Bob’s efforts are already headed towards at least one patent. He and his partner, J. Carlton “Jack” French, a retired advertising man and private pilot, had latched onto an ambition French had: to fly a plane solely on algae-based fuel.
While flying on something many people pay others to keep out of their swimming pools isn’t intuitively attractive, French and Mroz are not wild-eyed inventors. Bob Mroz is an electrical engineer by training, and spent most of his working life in senior project management positions with the Federal Communications Commission.
In time, the experiments, under the company name HY-TEKBio, LLC, moved beyond the basement lab. Now the pair is working with scientists at the University of Maryland Biotechnology Institute.

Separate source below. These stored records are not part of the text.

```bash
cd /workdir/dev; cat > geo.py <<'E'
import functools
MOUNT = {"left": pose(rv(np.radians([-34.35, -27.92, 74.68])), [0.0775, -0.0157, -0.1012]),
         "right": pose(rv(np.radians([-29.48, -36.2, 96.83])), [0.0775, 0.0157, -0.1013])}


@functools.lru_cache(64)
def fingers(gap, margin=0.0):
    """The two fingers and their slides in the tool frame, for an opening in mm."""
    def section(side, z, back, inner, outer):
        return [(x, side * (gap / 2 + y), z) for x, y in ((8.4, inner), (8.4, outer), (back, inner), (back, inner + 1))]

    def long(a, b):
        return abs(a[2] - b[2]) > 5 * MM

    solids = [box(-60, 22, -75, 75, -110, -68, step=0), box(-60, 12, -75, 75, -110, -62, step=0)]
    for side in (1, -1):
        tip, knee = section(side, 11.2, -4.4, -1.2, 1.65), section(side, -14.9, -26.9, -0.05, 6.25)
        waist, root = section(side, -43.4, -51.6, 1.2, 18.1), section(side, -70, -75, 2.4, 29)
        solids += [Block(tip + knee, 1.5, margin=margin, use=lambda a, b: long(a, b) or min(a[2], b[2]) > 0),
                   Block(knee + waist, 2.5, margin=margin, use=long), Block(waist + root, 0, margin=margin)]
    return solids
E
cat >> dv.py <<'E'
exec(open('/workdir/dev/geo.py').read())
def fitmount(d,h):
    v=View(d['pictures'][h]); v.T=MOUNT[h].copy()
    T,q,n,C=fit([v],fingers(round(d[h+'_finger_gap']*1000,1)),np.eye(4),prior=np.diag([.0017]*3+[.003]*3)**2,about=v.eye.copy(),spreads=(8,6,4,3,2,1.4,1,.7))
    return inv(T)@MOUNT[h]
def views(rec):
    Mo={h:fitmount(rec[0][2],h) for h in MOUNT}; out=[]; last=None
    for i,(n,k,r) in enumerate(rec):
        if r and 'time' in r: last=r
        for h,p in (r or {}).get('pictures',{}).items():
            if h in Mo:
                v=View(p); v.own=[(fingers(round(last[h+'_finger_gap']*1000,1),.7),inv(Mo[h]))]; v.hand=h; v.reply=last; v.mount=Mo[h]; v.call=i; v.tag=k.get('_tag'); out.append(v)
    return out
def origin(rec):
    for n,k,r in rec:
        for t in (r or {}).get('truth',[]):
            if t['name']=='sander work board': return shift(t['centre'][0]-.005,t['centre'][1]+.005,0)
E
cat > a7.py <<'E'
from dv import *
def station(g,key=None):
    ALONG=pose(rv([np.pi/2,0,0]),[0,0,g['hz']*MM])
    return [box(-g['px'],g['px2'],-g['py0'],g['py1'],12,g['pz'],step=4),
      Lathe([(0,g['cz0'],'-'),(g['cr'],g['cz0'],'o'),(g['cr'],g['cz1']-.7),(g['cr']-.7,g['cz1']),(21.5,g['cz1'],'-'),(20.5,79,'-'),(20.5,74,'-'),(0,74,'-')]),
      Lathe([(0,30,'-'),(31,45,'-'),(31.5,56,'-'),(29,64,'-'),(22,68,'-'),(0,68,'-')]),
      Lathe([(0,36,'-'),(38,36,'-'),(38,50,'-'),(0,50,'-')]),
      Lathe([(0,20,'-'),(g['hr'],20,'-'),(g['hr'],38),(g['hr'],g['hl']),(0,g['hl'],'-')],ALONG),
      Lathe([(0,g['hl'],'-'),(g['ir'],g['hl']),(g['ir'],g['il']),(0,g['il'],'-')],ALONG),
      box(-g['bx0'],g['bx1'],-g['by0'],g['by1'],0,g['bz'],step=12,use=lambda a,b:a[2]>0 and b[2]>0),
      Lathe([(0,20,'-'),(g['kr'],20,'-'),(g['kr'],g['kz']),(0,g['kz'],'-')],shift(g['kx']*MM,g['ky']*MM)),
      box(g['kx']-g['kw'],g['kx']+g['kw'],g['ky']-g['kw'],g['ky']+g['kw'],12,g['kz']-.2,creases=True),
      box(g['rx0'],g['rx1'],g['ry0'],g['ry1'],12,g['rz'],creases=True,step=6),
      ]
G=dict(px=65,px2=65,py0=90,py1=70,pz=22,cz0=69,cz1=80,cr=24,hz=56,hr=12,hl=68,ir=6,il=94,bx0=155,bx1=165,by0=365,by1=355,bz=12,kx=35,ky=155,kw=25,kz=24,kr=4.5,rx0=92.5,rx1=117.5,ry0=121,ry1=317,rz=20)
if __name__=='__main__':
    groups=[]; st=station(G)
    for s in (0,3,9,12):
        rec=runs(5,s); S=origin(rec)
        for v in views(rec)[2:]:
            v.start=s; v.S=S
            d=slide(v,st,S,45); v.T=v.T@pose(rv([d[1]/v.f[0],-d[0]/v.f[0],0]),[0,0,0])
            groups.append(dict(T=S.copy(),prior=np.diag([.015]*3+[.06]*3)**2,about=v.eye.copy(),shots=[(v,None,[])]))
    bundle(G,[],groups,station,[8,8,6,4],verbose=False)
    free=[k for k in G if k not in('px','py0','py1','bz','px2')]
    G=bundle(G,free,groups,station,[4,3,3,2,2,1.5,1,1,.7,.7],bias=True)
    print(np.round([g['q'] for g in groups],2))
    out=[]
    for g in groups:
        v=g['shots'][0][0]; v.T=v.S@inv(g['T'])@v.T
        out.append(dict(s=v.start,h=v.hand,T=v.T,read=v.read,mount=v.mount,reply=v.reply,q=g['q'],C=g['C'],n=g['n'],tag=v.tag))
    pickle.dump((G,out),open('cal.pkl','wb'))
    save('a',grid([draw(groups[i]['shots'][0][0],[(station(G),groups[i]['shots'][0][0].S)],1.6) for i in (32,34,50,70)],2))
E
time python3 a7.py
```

There, an array of samples of dunaliella tertiolecta, drawn “from everywhere from Texas to Chesapeake Bay,” says Mroz, undergoes testing and experimentation. A key objective is finding the strain with the greatest efficiency.
Here, much simplified, is the basics of the process. Flue gasses from fossil-fuel-fired power plants would be piped, after preparation, into tanks of dunaliella, which would hasten its reproductive and growth cycles. As the algae reproduces, excess algae would be drawn off periodically and converted to fuel through “gasification.”
The prospectus for the company states that the flue gas output from an average-sized 500 megawatt power plant will generate 5,000-7,000 tons of algae daily. That would produce enough algae, the document continues, to produce 800,000 to 900,000 gallons of biofuel daily. The process also produces oxygen.
That’s better than home-made chianti.